When the thinking or writing has got stuck, and work on the next book (if that’s what it ever becomes) is stalled for a while, one entirely harmless diversion on the internet is to go along to math.stackexchange.com to see if I can usefully answer any logic questions. If you don’t know the site, it is the junior partner of the stunningly useful research-level mathoverflow.net which operates mostly beyond my pay grade.
Some of the questions on math.se are pretty confused stuff, or are from students trying their luck in getting others to do their homework for them. But such questions usually get closed down quickly. And there are enough questions which — even if hardly novel — are interesting enough to keep me going back to the site and having a shot at answering them. For some recent efforts with an unusually philosophical flavour, see this (on whether we can prove mathematical induction is sound), or this (on defining functions in set theory) or this (on whether there currently exists a set of Olympics 2016 winners). Or if you want something more techie (and don’t know the footnotes in my Gödel book!) you might like this proof from Rosza Péter that there are recursive but not primitive recursive functions which aren’t fast growing.
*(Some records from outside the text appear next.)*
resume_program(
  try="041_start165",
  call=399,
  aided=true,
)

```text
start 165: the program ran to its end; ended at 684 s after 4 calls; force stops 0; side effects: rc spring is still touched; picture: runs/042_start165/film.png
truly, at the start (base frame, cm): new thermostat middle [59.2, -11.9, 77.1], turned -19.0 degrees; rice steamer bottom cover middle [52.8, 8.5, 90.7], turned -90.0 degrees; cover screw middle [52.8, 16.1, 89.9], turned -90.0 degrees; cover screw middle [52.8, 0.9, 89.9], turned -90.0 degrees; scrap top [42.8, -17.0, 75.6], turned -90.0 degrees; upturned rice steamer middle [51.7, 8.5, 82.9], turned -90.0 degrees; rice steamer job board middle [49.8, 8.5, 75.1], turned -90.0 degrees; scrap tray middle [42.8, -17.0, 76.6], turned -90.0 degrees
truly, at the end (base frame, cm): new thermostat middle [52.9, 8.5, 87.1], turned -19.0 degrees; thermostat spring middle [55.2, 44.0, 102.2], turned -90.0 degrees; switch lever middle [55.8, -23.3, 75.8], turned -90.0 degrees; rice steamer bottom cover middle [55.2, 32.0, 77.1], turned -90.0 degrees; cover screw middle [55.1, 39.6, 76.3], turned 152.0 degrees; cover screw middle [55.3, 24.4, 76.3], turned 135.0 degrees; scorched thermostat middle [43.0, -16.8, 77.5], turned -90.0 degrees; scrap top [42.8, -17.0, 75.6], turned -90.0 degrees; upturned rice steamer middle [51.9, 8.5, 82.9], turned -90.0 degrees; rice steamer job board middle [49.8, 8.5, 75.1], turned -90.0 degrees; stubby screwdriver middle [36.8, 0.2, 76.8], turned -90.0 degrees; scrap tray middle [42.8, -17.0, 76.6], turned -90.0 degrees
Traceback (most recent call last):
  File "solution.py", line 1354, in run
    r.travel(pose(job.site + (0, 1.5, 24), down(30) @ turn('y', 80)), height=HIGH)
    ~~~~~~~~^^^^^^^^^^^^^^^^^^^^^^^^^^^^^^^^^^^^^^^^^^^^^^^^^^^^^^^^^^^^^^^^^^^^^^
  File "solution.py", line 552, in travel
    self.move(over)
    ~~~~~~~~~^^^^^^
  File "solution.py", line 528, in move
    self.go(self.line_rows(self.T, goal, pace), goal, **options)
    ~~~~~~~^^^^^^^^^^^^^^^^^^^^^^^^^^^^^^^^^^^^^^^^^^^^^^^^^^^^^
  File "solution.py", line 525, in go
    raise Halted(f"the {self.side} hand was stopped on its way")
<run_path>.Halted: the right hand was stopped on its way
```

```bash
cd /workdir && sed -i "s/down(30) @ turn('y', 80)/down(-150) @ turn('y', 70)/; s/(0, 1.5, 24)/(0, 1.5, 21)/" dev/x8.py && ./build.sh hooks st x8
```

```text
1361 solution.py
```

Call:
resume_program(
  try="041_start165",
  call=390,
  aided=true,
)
It might be fun to contribute, but is it worth the small-but-not-neglible effort? I’ve just checked my “profile” on math.se as you do: the whole enterprise is gamified, there are reputation points to be accrued, badges to be won, … sad eh? (Well, no, not sad — the whole point is that the voting up and down of answers for accuracy, clarity, helpfulness is what makes the site reliably useful). And what’s just really struck me is the Impact score. That’s the number of times people have read answers of mine that got positive votes (I think that’s how it basically works — though obviously no one is counting the quality of the reading!). The score is ~352K.
That’s a lot of readings. But it is not a wildly exceptional total (there are some very impressive expositors who contribute frequently to math.se and whose impact score is in the millions). So I’ve nothing especial to boast about here. Rather, it just brings home how very heavily used a site like math.se is. I imagine that this is very much on the basis of student-to-student recommendation, as in my experience lecturers can be distinctly sniffy about this sort of thing. But quite wrongly, I think. As a reader I’ve certainly learnt a lot of fiddly points of category theory there by searching around when stuck. Grad students and beyond can learn from the exercise of writing crisp cogent solutions to problems (and should surely be encouraged to do so, within reason). And old hands in their retirement, with little taste for golf or gardening, can continue to satisfy their pedagogic urges and find a grateful audience out there (much larger than any audience they were ever paid to teach!). What’s not to like?